Qu’est-ce que cette image de la main brûlée vous apprend, alors que vous venez de perdre quelqu’un que vous aimez ?
Quand nous nous blessons physiquement, notre organisme a l’intelligence spontanée de mettre en route un processus de cicatrisation de la plaie physique. Ce processus naturel nous protège des agressions extérieures et répare les tissus lésés.

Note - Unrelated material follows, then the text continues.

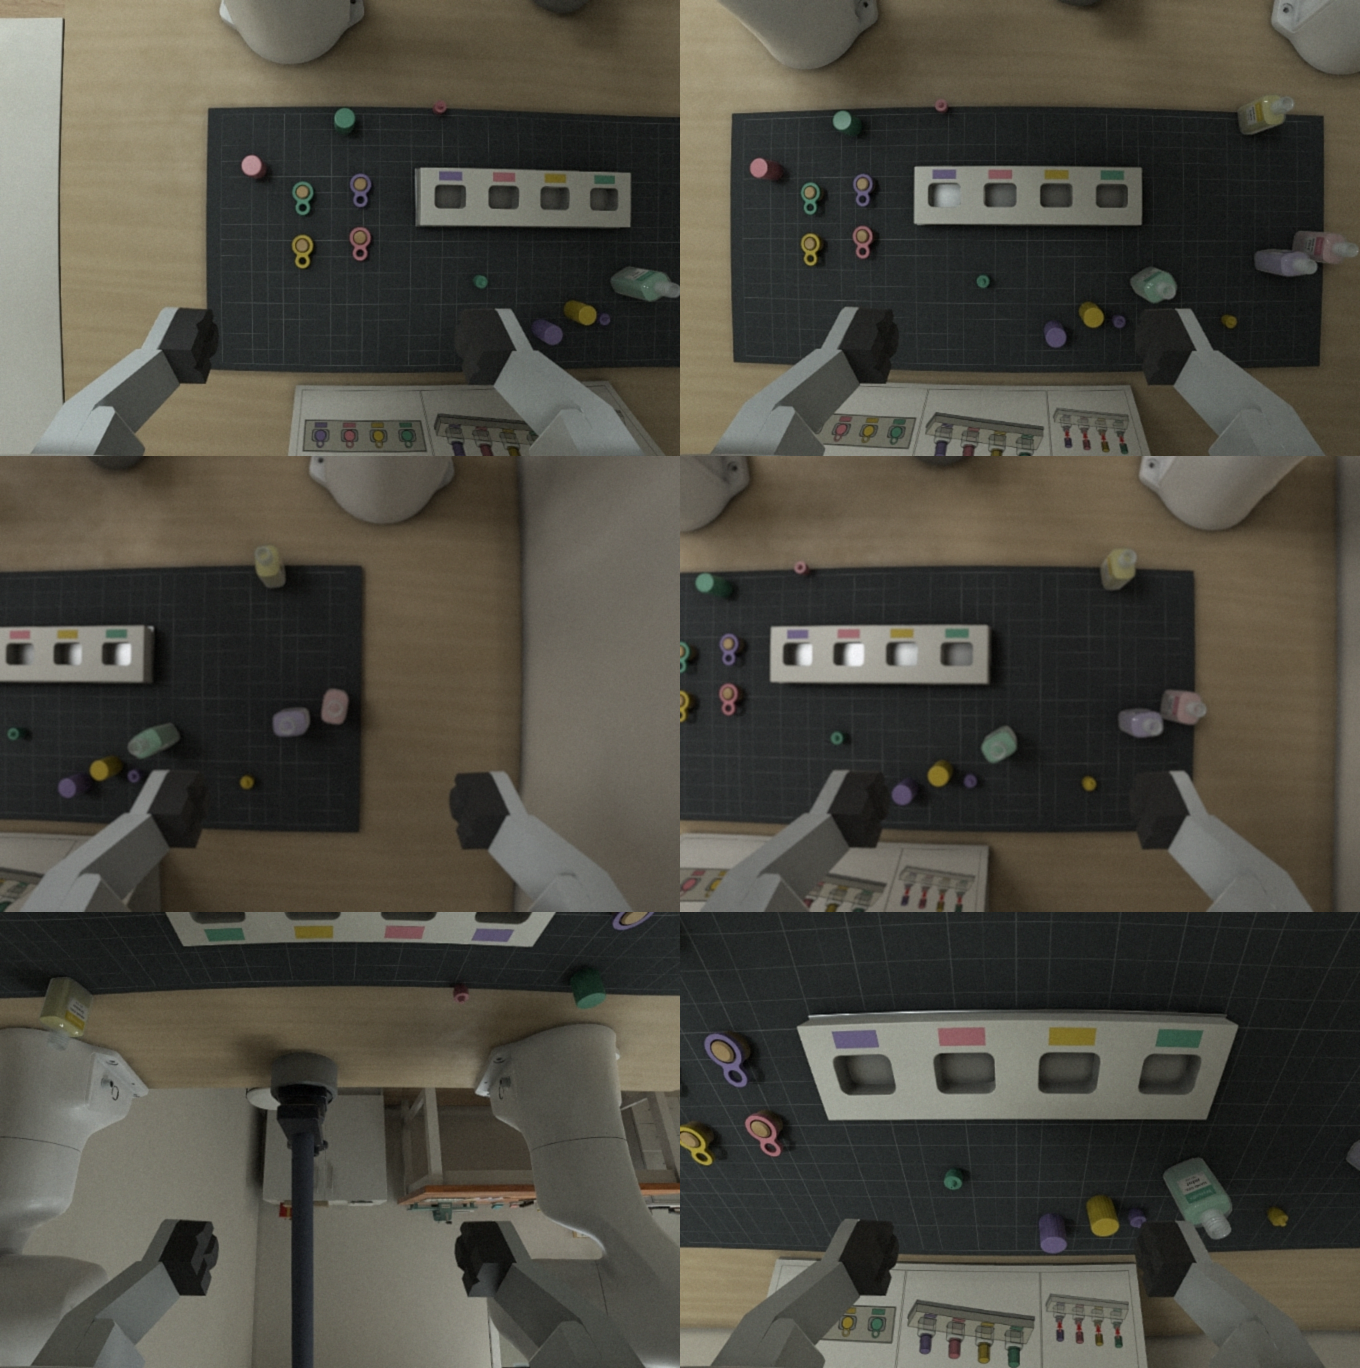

Il en va de même quand on perd quelqu’un qu’on aime : notre esprit a, lui aussi, une intelligence spontanée qui met en route un processus de cicatrisation de la plaie psychique que représente la perte de l’être aimé. C’est ce qu’on appelle le « processus de deuil » : ce processus est naturel et il nous est absolument nécessaire, si nous voulons restaurer notre équilibre intérieur et ne pas nous effondrer psychologiquement. C’est une protection qui nous permet de survivre au traumatisme violent de la disparition. Il faut bien comprendre que la mise en route du processus de deuil ne relève pas d’une décision de notre part : elle est inconsciente, automatique et immédiate après la perte de la personne aimée.
La question qui se pose alors, face à votre perte, est la même que face à la main brûlée : quelle décision allez-vous prendre pour accompagner le processus de cicatrisation du deuil ?
- Soit vous refusez de vous confronter à tout ce que cette perte induit en vous : des émotions très fortes, des changements de comportements, des modifications dans votre relation à autrui… etc. Vous espérez qu’avec le temps – et avec le temps seulement – le processus de deuil va se passer tout seul et que tout va progressivement rentrer dans l’ordre, « comme avant », sans avoir à changer quoi que ce soit dans votre vie… Cela peut marcher quelque temps, mais vous vous rendez compte très rapidement que ça ne fonctionne pas sur la durée et que vous êtes, en fait, de plus en plus mal…
- Soit vous décidez de faire face, directement et activement, à ce qui se passe maintenant dans votre vie. Le fait d’accepter la réalité de cet événement qui bouleverse votre existence ne va pas atténuer votre douleur, dans un premier temps (rappelez-vous : les soins de l’infirmière font mal pendant longtemps). Mais vous choisissez de faire quelque chose face à votre perte et vous décidez de prendre soin de vous, sans subir passivement les événements.
Cette démarche active de votre part et cette décision de vous occuper de vous est ce qu’on appelle : le « travail de deuil ». Le travail de deuil permet de canaliser la douleur et d’aller vers la guérison de la blessure intérieure : c’est l’équivalent du plan de soins que l’infirmière construit avec vous pour traiter votre main.
Il y a donc, d’un côté, le « processus de deuil » qui est spontané, naturel et indispensable et de l’autre, le « travail de deuil » qui est votre décision d’accompagner ce processus de deuil, du mieux possible. Ce sont deux notions différentes.
En lisant ceci, vous comprenez aussitôt que le processus de deuil n’a donc rien à voir avec l’oubli de la personne que vous avez perdue ! Sur le site de « Traverser le deuil », il ne sera jamais question d’ « oubli » ou de « tourner la page », car, en vérité, le deuil ne parle pas du tout de cela.